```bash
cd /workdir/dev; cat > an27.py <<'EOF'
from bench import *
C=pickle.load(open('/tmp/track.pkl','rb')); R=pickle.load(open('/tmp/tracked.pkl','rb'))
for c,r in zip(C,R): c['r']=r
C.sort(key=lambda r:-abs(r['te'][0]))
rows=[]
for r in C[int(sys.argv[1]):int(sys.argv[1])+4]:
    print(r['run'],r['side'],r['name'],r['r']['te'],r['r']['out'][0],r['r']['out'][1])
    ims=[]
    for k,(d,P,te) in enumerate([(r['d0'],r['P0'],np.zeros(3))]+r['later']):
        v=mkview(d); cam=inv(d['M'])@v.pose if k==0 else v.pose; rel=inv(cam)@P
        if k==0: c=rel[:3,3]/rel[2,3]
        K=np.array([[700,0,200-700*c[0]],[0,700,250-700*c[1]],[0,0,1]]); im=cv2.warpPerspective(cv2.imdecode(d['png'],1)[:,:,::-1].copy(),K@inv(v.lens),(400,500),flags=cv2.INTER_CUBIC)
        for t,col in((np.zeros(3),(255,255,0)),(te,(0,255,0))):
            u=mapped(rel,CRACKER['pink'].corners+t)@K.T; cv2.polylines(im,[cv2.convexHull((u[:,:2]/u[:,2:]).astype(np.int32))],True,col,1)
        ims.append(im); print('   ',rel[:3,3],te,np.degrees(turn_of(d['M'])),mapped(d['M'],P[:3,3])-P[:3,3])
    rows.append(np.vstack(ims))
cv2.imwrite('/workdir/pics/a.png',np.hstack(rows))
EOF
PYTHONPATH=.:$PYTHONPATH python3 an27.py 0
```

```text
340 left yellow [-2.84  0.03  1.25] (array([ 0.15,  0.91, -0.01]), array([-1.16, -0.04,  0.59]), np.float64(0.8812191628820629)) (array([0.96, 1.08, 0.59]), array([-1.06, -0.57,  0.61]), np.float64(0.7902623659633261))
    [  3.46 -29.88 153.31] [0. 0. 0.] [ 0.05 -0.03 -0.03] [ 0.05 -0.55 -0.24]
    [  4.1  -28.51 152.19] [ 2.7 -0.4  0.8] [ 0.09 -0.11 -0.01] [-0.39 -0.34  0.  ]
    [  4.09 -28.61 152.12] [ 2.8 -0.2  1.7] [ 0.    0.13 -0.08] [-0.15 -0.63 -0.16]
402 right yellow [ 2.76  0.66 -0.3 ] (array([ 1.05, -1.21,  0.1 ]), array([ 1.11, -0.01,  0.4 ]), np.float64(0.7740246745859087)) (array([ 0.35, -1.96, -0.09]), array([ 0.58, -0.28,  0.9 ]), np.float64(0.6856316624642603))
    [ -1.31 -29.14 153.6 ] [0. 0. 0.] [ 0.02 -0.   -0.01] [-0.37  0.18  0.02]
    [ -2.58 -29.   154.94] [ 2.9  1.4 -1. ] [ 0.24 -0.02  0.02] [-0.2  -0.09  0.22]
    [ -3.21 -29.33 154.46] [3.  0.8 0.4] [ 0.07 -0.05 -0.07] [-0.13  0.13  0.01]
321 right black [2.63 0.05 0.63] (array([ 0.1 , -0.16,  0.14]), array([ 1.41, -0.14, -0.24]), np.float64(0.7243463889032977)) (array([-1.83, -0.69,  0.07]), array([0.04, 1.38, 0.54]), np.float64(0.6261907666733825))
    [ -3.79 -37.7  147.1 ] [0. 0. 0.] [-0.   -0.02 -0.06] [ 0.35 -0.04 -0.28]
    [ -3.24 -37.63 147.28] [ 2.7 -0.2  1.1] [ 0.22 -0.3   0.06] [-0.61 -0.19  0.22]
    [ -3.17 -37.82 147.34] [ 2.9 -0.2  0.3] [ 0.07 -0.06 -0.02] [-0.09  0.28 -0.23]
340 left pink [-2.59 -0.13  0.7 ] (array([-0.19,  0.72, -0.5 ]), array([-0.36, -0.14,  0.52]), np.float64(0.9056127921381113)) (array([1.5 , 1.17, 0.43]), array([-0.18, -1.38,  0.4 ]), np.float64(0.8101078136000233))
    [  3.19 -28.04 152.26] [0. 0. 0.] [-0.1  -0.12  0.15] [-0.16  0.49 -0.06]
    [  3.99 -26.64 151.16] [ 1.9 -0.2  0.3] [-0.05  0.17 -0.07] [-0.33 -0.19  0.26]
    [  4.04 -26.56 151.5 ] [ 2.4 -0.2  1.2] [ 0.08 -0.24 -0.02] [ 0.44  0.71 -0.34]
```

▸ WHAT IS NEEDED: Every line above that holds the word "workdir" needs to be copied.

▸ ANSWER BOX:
cd /workdir/dev; cat > an27.py <<'EOF'
cv2.imwrite('/workdir/pics/a.png',np.hstack(rows))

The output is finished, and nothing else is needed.